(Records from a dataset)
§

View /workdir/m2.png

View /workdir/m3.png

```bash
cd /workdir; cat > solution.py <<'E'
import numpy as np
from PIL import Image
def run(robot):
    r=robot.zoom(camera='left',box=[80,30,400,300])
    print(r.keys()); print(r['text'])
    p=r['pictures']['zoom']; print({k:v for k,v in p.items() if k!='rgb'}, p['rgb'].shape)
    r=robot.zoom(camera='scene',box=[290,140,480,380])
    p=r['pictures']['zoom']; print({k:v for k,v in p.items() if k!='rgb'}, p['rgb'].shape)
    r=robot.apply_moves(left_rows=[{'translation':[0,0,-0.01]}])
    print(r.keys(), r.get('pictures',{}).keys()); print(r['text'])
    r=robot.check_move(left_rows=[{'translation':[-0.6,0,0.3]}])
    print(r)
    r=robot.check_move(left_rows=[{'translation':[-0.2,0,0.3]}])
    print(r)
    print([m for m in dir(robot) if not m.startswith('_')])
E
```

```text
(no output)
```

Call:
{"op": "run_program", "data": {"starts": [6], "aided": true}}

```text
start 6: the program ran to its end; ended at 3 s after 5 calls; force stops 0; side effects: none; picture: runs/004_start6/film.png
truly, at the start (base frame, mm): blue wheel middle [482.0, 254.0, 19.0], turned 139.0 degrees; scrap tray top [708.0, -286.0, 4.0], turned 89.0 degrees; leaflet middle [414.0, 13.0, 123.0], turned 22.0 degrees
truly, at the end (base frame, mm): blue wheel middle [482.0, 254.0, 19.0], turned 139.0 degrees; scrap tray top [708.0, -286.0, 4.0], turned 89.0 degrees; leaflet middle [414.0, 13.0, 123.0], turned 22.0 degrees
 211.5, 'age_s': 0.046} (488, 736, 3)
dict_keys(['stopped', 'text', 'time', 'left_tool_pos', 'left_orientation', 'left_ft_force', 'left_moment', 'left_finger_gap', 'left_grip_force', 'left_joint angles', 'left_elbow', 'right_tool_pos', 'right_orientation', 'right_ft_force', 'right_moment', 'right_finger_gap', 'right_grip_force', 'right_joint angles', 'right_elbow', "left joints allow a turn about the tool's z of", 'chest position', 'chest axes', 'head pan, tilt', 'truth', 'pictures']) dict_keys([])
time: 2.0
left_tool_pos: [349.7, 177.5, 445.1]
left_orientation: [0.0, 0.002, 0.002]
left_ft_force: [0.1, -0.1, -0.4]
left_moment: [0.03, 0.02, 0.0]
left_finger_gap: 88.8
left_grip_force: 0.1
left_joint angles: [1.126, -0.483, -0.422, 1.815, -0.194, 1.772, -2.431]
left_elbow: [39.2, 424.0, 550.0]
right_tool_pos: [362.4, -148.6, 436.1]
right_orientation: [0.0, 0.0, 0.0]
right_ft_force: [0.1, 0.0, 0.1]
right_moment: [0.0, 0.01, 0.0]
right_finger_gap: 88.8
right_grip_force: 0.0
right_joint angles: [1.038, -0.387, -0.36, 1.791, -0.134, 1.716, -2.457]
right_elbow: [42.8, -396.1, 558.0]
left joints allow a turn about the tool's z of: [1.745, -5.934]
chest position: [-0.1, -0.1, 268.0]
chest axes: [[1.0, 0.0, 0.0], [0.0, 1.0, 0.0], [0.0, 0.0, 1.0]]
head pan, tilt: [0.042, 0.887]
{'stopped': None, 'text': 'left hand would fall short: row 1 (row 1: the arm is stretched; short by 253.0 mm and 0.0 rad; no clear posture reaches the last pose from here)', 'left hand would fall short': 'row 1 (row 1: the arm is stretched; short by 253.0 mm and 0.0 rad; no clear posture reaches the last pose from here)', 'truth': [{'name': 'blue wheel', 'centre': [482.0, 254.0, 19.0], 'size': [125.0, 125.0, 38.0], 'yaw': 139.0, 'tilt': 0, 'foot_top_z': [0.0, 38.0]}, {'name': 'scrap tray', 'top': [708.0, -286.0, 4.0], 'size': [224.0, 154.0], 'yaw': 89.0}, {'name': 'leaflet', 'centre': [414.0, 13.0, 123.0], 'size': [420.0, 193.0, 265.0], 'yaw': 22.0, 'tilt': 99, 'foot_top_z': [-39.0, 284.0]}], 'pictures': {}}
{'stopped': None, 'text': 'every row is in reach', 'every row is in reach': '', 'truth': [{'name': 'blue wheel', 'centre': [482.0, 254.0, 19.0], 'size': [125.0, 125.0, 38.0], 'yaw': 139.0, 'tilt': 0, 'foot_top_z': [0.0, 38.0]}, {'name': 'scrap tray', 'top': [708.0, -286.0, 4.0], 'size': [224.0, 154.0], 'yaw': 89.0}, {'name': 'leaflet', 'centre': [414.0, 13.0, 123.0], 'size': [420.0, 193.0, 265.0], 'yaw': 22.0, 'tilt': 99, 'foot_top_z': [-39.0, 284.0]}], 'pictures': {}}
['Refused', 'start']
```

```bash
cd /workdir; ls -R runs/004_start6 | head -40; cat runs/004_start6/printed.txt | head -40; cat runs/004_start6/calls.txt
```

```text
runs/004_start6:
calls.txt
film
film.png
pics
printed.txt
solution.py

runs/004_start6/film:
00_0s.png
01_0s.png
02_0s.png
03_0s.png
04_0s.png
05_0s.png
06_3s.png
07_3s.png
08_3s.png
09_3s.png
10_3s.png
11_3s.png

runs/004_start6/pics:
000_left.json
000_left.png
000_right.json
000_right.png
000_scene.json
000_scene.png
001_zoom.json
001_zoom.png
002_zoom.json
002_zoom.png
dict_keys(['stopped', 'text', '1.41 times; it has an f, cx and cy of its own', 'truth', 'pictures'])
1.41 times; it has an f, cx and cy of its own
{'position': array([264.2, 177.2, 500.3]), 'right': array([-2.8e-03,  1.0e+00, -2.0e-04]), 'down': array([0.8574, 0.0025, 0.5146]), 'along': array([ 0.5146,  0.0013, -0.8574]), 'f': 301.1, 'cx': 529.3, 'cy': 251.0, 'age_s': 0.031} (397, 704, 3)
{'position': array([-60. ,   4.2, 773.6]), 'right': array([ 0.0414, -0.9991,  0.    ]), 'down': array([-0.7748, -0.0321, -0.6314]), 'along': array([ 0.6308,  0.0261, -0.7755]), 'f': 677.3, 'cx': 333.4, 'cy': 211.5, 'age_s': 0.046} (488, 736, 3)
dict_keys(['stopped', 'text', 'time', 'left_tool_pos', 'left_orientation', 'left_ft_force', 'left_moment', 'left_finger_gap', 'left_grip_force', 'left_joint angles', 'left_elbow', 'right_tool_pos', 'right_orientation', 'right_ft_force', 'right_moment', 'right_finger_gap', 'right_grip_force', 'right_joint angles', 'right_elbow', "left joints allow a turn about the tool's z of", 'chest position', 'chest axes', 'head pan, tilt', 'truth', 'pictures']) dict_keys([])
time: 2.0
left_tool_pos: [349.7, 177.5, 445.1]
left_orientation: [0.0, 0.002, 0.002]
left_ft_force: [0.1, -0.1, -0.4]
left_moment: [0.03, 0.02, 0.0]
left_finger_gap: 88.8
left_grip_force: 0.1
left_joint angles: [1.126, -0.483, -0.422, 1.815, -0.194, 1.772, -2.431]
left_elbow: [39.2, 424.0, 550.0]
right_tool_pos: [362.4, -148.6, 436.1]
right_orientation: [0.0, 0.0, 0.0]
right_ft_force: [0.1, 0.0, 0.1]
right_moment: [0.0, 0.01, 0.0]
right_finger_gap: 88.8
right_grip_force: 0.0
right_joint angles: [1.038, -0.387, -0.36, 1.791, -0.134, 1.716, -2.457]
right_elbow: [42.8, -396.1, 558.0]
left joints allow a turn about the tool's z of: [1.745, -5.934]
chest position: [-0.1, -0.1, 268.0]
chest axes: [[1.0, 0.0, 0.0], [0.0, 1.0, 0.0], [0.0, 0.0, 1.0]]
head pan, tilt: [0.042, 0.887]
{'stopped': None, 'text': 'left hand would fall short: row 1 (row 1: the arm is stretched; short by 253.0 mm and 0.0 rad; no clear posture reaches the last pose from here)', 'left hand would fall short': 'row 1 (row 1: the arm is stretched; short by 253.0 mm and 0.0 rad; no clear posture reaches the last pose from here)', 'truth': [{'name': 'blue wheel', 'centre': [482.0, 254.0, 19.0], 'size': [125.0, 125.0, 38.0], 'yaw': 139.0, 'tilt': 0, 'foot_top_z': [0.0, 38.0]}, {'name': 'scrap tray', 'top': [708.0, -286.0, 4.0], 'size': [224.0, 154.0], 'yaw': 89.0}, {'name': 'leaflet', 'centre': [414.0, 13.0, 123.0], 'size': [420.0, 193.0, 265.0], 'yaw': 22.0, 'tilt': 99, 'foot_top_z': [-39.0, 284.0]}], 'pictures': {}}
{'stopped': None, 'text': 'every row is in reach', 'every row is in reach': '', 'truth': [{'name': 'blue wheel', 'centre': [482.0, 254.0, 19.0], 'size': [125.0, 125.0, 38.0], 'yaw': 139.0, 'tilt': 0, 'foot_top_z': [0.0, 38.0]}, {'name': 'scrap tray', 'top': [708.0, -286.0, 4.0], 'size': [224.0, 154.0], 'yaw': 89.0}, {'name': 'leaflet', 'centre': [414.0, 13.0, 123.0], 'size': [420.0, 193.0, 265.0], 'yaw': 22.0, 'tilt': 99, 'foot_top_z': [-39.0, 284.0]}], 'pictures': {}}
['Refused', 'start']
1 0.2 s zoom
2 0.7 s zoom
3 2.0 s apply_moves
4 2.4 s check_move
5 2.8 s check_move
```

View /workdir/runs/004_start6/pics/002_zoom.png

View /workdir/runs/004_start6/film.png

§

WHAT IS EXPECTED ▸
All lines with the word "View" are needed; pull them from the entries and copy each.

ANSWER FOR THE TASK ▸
View /workdir/m2.png
View /workdir/m3.png
View /workdir/runs/004_start6/pics/002_zoom.png
View /workdir/runs/004_start6/film.png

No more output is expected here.